Among the first works with great value in the present, in which this type of delicate technique of illustrations and calligraphy was also used, we can mention:

  • The Qur'an Shahnameh.
  • Divan Hafez.
  • Golestan.
  • Bostan.

Most of these texts are kept and preserved in various museums and by collectors around the world, among the institutions that guard these are:

  • The Hermitage Museum in Saint Petersburg.
  • Freer Gallery in Washington.

Additionally, it is important to emphasize that Persian art in this category used several styles of calligraphy, among which the following stand out:

  • Shekasteh
  • Nasta'liq
  • naskh
  • muhaqqaq

Decorative tiles

The tiles were a fundamental piece for Persian architecture in terms of the construction of mosques, for this reason the predominance of this element can be seen, for example, in Isfahan where the favorite was the one with blue tones. Among the ancient places most noted for the production and use of Persian tile are Kashan and Tabiz.

Reasons

Prey art has demonstrated over a long period of time, a unique creation of designs that have been used to adorn various objects or structures, possibly motivated by:

  • The nomadic tribes, who had a technique to create geometric designs widely used in kilim and gabbeh designs.
  • The idea about advanced geometry influenced by Islam.
  • The consideration of oriental designs, which are also reflected in India and Pakistan.

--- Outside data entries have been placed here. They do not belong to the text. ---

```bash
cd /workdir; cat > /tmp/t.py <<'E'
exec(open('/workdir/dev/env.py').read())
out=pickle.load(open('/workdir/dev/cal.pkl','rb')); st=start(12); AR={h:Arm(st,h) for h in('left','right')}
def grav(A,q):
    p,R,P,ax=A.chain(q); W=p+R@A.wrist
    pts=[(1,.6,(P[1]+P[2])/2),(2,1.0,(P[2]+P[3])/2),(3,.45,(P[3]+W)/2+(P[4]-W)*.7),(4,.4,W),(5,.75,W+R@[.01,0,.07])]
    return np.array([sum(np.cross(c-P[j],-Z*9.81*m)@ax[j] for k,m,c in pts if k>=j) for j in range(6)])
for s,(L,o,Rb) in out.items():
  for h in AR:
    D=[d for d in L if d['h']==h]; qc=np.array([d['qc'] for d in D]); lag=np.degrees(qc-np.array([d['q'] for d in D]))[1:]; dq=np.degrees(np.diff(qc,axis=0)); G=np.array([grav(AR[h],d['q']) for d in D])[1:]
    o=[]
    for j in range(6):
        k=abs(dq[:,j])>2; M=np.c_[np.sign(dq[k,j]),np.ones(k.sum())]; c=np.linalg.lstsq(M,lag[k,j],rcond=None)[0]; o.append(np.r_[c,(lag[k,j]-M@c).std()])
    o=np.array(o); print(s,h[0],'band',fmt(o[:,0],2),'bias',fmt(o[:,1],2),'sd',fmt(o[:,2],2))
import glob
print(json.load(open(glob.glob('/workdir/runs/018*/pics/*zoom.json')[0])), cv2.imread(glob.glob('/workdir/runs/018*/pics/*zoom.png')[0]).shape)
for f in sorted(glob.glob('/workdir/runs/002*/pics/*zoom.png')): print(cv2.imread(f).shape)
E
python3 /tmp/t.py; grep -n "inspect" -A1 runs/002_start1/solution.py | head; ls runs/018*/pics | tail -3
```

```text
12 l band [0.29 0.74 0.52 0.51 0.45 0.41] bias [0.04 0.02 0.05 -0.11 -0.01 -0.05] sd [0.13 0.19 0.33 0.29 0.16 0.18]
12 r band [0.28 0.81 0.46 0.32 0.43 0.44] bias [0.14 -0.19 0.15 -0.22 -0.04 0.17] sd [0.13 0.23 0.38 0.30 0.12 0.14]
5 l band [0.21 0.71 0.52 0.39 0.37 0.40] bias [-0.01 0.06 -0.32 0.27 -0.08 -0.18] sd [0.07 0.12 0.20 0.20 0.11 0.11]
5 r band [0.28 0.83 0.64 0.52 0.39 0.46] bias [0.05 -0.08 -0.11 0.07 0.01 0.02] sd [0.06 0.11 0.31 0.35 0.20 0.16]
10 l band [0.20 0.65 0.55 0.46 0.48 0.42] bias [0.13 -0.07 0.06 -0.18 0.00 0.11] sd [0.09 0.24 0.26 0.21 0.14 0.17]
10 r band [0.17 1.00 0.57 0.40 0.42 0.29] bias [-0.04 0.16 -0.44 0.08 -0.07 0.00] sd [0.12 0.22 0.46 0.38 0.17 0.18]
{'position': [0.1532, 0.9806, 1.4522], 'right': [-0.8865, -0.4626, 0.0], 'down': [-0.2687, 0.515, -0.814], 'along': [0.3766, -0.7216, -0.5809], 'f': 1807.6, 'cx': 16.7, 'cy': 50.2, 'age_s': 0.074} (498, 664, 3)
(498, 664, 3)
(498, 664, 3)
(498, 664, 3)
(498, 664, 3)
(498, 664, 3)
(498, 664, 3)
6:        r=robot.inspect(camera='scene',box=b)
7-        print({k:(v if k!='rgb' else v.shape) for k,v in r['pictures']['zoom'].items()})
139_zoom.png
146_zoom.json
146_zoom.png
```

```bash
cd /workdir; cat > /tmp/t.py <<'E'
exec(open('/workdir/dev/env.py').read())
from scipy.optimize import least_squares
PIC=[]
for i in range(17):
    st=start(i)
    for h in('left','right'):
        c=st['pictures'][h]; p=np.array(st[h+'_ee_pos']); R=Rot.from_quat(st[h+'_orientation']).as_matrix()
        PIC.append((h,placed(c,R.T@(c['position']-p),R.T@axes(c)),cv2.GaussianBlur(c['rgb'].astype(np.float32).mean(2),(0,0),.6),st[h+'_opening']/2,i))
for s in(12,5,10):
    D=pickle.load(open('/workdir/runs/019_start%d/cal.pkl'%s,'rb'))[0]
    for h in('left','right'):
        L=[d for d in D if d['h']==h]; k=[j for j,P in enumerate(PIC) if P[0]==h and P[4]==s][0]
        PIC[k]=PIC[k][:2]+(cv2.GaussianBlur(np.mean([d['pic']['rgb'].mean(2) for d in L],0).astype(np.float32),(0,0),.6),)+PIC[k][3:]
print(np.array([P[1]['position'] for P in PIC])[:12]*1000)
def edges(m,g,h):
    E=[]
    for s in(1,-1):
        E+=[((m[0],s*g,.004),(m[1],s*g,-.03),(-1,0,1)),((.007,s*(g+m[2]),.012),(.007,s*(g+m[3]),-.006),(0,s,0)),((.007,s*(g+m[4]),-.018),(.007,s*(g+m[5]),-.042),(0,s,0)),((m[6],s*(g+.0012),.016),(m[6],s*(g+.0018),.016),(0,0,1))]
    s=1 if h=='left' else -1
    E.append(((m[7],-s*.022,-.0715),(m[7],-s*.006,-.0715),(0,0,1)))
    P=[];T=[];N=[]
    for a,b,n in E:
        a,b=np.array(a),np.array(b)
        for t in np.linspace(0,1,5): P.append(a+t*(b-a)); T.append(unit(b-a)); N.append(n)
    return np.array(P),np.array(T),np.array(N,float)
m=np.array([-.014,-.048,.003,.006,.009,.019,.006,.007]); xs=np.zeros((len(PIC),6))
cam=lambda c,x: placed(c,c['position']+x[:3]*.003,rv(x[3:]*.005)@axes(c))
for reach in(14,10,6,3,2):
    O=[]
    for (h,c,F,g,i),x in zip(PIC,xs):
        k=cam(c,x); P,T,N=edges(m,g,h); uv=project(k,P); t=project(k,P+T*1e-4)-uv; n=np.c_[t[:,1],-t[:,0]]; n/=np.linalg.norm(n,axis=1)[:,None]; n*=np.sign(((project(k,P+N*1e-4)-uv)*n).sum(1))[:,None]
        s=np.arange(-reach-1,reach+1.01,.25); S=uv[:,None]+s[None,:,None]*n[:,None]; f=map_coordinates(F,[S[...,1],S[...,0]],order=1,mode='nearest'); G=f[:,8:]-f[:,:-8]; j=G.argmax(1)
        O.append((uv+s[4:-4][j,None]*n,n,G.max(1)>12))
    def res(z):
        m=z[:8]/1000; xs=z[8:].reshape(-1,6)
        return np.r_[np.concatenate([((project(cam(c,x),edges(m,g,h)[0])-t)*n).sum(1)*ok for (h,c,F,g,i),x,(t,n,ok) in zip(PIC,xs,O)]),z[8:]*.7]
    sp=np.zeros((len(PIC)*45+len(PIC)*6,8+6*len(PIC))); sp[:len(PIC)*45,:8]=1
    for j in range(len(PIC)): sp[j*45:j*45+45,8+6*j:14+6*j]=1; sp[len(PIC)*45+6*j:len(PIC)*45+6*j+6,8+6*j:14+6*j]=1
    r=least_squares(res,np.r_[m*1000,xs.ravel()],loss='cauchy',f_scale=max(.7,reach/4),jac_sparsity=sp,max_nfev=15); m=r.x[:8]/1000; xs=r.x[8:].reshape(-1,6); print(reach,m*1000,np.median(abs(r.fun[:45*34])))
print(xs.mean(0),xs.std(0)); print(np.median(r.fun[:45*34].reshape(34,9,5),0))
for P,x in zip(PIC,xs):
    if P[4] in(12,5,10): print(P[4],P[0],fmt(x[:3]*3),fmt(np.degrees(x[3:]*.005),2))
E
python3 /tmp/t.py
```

Other crafts linked to Persian art

Persian art can also be seen reflected in other societies that due to the proximity to Persia were influenced by this culture, although in some of them at present there are no palpable objects of its artistic manifestation, its existence can be recognized. and the contribution of his art. Among these companies, we can mention:

  • The Aryans or Indo-European Iranians, who arrived on the plateau during the second millennium BC, at Tappeh Sialk.

  • The pastoral culture of Marlik.
  • The inhabitants of the ancient district near Persia, Mannai.
  • The Medes, an Indo-European tribe who, like the Persians, had entered western Iran.
  • The Ghaznavids, who take their name from the dynasty founded by the Turkish sultan Sabuktagin, whose leaders ruled from Ghazni (in what is now Afghanistan).

If you found this article about Persian art and its history interesting, we invite you to enjoy these others:


Leave a Comment

Your email address will not be published. Required fields are marked with *

*

*

  1. Responsible for the data: Actualidad Blog
  2. Purpose of the data: Control SPAM, comment management.
  3. Legitimation: Your consent
  4. Communication of the data: The data will not be communicated to third parties except by legal obligation.
  5. Data storage: Database hosted by Occentus Networks (EU)
  6. Rights: At any time you can limit, recover and delete your information.